In den letzten Jahren, so Klaus, habe es schon unzählige Projekte für die Direktvermarktung von lokalen Produkten gegeben. «Auf diesen Plattformen haben wir mitgemacht, viel verkauft habe ich so aber noch nicht.» Als Beispiel nennt er Biomondo, den Online-Marktplatz von Biosuisse. Das Problem sei dabei immer das gleiche: Die Plattformen würden es nicht schaffen, für die Konsumentinnen und Konsumenten ausreichend sichtbar zu sein.

Post scheiterte mit ihrem Marktplatz

Ob dies nun der neuen Plattform Lokal+Fair gelinge, müsse sich noch zeigen. Klaus’ Einschätzung bestätigt das Beispiel von Local Only, einer Art digitaler Hofladen der Post, der Ende März wieder eingestellt wurde. Local Only sollte die Frage beantworten, «wie gross das Bedürfnis nach einem digitalen Marktplatz für frische, lokale Produkte in der Schweiz ist», schreibt die Post. Die Erfahrungen von mehr als einem Jahr im Markt hätten gezeigt, dass die Nachfrage zu gering sei. «Zu wenige Produzenten und Konsumenten haben von diesem Angebot Gebrauch gemacht.»
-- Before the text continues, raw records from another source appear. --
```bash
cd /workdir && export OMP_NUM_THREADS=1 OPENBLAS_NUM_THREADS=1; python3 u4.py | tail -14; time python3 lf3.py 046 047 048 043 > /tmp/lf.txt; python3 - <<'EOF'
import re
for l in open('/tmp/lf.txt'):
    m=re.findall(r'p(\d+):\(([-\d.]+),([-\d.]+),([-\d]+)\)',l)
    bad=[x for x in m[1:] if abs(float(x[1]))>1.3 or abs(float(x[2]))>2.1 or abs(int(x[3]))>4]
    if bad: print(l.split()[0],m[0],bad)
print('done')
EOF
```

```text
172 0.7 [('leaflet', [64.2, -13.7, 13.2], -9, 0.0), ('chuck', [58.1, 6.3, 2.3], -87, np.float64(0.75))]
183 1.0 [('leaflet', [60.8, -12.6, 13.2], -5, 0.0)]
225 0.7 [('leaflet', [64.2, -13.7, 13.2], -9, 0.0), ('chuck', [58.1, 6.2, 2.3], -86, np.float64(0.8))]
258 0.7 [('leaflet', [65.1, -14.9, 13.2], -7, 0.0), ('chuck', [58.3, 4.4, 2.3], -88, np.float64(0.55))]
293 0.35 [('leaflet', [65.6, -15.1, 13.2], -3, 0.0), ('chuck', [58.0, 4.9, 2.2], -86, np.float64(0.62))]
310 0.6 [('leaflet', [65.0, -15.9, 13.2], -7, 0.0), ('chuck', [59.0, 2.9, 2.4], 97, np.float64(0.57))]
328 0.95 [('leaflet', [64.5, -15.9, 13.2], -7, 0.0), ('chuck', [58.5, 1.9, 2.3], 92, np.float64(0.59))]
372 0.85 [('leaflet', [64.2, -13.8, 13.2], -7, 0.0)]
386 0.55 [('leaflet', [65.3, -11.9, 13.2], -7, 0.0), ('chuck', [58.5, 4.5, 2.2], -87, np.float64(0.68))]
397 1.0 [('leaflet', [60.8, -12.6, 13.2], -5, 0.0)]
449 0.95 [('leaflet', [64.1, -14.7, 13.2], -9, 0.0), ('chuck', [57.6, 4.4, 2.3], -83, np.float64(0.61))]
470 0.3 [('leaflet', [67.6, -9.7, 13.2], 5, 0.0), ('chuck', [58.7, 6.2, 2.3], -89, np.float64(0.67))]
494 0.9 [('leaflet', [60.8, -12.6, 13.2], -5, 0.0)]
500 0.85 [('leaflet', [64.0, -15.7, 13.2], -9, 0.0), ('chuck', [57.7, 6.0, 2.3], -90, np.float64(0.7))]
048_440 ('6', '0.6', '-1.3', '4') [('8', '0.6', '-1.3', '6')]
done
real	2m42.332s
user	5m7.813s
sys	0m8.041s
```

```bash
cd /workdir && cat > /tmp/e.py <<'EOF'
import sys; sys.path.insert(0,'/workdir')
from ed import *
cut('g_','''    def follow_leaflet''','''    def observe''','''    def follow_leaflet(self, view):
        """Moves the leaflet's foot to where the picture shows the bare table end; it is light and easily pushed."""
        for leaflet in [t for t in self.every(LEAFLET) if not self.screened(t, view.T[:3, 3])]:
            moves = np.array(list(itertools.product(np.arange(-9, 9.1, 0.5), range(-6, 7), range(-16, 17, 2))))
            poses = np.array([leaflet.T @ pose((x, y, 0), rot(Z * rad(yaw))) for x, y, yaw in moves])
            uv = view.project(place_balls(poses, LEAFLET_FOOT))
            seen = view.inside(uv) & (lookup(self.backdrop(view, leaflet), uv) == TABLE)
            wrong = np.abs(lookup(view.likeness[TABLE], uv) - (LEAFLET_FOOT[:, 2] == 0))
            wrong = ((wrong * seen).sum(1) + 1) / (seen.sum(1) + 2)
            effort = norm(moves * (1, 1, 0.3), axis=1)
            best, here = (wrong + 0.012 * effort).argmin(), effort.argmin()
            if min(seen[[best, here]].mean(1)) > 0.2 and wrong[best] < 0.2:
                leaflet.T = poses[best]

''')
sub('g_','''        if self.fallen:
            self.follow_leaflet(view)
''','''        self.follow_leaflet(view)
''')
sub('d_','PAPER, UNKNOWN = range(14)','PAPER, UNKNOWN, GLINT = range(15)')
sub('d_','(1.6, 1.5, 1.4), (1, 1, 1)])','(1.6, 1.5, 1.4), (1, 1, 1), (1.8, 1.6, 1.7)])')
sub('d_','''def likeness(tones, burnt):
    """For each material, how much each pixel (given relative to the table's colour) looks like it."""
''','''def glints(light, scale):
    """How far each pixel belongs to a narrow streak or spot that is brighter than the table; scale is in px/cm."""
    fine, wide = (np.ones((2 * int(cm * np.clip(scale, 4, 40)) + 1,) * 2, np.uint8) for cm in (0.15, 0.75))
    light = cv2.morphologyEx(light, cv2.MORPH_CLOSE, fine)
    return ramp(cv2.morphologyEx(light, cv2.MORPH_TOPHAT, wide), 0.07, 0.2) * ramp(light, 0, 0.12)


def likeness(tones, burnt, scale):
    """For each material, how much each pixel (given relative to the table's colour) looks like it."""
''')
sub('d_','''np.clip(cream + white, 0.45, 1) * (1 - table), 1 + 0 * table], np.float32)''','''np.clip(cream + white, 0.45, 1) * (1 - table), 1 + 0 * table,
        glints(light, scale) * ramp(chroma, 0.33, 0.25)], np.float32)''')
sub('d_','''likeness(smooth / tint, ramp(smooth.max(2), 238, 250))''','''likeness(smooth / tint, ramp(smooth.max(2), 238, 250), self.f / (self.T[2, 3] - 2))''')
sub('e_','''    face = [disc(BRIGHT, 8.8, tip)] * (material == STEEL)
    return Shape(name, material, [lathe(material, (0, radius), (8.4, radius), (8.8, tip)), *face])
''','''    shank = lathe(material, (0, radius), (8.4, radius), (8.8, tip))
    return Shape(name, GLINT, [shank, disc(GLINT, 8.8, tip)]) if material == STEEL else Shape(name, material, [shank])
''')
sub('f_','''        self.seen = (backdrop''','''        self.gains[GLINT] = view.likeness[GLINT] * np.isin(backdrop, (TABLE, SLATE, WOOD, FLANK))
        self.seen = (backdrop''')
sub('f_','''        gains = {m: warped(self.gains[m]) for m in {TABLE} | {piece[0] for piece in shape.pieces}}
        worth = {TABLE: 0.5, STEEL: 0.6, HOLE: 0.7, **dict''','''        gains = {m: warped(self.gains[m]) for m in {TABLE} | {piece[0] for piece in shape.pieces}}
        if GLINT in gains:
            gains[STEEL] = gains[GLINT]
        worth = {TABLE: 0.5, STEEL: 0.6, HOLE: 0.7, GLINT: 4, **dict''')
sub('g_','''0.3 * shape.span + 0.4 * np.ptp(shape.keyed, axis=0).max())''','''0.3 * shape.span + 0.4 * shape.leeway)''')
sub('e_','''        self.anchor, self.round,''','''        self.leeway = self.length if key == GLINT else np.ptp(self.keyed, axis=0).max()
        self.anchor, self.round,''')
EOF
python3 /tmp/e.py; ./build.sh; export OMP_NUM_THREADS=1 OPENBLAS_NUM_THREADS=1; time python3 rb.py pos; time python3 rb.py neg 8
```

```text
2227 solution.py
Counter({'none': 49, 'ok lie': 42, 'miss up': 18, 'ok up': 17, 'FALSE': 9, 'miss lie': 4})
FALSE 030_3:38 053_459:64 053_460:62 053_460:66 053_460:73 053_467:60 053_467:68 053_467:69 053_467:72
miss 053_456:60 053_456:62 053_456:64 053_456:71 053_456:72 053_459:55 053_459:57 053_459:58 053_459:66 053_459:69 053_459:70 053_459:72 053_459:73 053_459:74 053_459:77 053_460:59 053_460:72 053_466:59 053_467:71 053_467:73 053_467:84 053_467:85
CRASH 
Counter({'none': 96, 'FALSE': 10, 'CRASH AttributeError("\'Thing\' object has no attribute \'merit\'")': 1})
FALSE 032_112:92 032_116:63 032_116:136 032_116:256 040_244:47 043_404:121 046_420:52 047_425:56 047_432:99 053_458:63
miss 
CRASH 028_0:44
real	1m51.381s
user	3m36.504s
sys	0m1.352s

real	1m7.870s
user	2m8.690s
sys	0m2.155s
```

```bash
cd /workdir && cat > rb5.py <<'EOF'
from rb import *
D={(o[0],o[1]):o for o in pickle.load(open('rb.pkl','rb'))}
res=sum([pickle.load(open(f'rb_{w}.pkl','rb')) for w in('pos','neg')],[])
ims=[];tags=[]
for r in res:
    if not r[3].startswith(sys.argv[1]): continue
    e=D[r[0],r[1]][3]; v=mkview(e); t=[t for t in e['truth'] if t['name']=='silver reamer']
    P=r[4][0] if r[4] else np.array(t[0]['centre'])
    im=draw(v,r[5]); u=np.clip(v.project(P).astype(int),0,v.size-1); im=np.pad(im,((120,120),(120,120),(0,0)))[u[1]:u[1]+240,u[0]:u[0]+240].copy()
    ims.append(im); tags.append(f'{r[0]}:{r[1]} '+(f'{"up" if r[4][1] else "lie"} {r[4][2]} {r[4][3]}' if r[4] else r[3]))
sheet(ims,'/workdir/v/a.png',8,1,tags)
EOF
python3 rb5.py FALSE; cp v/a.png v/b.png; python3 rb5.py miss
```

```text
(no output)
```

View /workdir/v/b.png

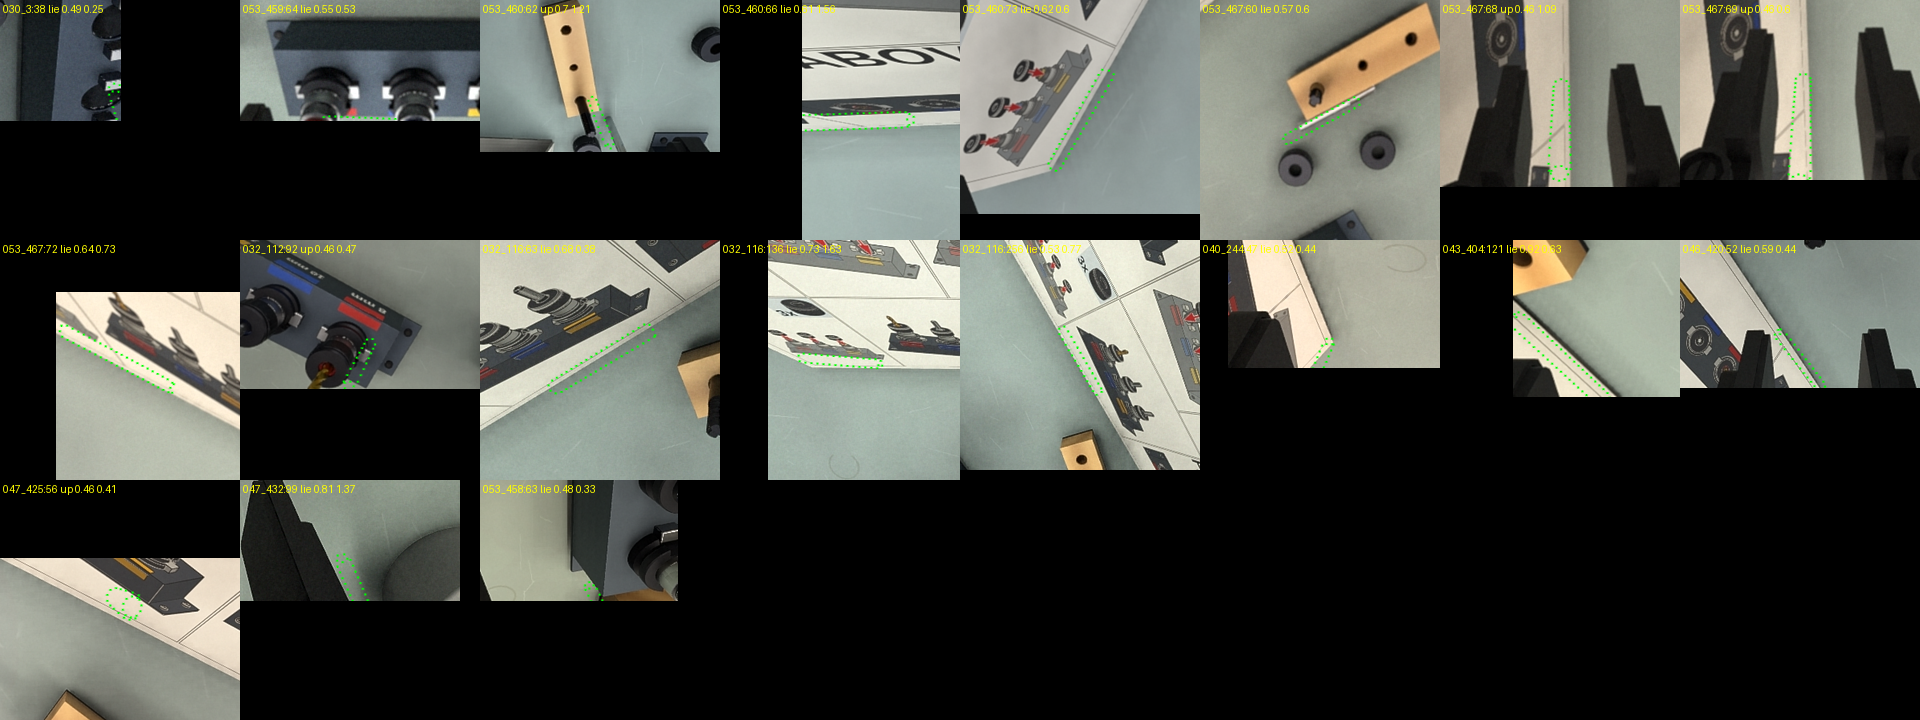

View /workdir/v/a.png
Mehr Hoffnung setzt Biobauer Klaus auf ein anderes Projekt; jenes des Vereins Coloc, eine Art Nachbarschaftsladen mit regionalen Erzeugnissen in der Stadt Bern. Dort arbeite man gerade am Ansatz, ein automatisiertes, digitales System zu entwickeln, bei dem alle beteiligten Erzeuger ihre Produkte plus die vorhandene Menge registrieren könnten. Die Läden könnten so die Produkte von uns Direktvermarktern unkomplizierter einkaufen. Klaus sagt: «Das wäre ein richtiger Fortschritt.»